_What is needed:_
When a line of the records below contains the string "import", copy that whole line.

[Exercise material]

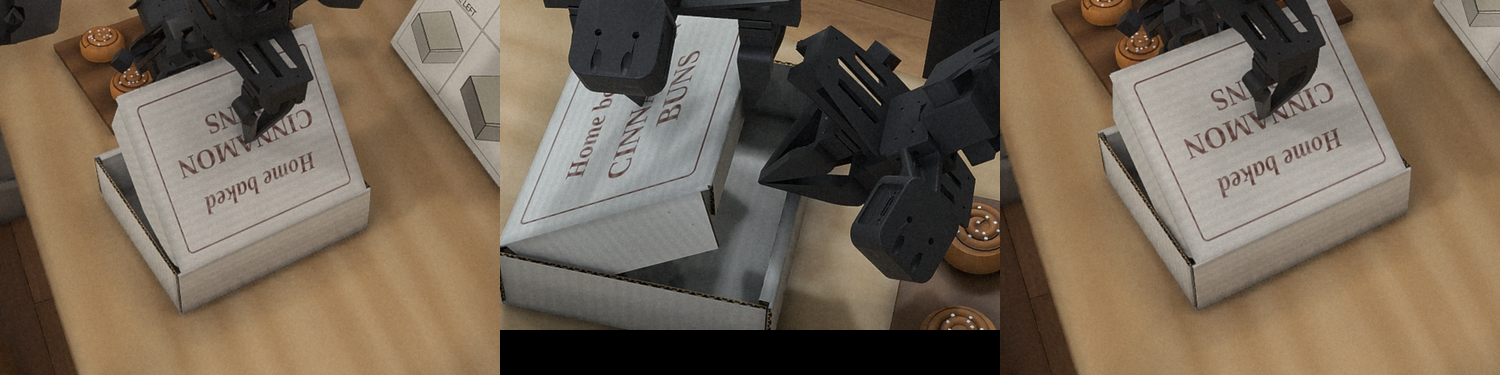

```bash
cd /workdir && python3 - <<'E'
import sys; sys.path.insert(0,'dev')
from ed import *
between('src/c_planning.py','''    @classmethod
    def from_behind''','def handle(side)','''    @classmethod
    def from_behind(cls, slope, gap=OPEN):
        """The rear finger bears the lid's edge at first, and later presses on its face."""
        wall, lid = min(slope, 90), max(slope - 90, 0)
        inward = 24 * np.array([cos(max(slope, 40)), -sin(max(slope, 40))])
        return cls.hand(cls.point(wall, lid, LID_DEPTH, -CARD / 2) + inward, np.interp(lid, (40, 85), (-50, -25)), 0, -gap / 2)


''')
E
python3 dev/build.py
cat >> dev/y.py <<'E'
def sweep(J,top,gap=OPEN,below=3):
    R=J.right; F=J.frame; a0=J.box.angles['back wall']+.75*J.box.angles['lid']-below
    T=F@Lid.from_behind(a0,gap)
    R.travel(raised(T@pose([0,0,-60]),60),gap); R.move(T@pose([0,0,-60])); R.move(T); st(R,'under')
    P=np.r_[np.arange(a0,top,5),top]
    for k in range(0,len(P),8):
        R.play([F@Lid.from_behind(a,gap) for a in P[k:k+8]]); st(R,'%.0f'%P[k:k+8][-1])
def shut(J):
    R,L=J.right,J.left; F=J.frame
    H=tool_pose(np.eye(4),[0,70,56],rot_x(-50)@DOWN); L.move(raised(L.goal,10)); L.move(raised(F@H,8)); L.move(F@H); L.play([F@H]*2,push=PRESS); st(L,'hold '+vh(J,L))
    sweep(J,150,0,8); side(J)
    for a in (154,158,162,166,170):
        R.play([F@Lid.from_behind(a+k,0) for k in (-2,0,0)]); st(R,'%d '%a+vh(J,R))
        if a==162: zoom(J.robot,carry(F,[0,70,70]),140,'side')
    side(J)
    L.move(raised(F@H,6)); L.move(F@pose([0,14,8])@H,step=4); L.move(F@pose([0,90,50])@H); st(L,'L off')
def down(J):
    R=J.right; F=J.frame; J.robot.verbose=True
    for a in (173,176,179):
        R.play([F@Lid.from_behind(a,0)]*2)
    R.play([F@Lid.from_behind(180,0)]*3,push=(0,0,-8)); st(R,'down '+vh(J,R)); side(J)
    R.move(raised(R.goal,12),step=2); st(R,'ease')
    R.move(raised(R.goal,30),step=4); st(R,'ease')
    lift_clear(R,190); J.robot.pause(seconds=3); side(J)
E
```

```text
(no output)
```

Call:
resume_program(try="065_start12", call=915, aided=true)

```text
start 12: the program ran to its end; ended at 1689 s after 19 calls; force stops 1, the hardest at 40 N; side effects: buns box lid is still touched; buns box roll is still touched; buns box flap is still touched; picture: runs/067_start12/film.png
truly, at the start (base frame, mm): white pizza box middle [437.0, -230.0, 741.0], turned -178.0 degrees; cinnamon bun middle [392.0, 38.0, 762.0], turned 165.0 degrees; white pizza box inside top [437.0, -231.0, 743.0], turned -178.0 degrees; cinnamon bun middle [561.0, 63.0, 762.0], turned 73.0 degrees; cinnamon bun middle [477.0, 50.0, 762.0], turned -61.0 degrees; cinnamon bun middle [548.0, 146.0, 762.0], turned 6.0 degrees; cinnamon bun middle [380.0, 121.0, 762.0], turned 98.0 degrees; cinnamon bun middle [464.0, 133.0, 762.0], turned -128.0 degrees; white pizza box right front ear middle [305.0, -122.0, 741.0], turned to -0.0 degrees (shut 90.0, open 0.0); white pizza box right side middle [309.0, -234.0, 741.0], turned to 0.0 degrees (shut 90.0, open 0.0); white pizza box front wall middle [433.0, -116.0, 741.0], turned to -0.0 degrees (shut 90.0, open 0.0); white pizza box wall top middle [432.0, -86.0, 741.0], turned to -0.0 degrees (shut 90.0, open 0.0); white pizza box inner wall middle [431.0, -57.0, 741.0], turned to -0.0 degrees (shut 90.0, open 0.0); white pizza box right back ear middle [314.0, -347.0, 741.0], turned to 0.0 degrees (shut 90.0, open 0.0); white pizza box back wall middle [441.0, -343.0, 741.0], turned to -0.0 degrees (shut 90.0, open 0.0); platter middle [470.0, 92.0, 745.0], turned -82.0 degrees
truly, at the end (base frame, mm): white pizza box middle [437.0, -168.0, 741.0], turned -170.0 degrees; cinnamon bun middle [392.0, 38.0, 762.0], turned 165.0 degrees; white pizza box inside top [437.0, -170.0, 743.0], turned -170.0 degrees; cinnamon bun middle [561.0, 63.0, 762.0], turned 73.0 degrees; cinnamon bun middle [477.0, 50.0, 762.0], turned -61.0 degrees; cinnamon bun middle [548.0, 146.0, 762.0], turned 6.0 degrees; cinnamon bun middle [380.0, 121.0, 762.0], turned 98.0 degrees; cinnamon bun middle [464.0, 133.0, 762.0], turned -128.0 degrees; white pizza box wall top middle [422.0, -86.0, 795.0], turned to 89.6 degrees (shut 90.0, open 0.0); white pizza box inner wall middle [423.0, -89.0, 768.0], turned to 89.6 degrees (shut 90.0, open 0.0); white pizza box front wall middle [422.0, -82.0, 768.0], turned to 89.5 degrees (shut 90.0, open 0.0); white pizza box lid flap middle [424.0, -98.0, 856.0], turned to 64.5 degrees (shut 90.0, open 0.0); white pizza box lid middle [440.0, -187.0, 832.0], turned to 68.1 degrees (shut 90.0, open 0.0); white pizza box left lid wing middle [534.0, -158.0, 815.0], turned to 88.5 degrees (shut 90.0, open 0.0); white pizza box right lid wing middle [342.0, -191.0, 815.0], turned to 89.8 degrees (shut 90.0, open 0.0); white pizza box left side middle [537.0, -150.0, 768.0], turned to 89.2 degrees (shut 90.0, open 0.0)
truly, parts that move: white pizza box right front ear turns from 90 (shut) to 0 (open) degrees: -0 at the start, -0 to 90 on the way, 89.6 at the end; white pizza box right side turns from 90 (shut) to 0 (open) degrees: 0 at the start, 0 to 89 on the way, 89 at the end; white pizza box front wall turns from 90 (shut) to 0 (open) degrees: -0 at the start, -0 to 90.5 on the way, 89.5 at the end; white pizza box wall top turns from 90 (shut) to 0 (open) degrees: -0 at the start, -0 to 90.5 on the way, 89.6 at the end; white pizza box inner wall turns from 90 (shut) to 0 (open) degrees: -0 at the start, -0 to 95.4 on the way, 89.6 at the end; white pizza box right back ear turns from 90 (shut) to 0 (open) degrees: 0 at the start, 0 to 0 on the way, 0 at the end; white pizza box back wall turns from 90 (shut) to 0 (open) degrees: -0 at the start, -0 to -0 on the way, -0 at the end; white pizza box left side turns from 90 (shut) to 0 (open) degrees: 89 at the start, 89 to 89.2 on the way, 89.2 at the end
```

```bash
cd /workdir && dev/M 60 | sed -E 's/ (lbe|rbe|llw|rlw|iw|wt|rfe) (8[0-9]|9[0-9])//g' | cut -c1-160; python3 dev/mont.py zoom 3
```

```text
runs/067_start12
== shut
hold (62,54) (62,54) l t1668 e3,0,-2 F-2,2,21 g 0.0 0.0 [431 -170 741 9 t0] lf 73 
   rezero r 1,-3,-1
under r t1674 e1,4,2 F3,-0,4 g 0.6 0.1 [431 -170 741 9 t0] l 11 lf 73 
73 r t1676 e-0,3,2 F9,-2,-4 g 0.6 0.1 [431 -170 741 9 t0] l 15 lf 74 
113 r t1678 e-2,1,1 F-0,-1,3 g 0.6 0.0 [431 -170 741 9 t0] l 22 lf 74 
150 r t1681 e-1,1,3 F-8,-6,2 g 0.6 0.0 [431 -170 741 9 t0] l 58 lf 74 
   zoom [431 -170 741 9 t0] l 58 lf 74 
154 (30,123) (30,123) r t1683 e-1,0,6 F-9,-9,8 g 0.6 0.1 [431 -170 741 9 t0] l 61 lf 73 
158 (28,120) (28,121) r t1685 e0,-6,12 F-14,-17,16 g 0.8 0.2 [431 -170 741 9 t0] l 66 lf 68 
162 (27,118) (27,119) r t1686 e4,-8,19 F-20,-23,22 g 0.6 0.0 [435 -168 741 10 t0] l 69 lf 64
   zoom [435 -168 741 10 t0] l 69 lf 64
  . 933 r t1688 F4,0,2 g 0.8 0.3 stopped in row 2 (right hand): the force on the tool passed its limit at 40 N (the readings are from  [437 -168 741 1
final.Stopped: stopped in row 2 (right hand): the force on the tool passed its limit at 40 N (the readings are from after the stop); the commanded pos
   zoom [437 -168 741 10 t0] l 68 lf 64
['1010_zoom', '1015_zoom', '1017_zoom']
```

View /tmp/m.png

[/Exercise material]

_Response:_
import sys; sys.path.insert(0,'dev')
from ed import *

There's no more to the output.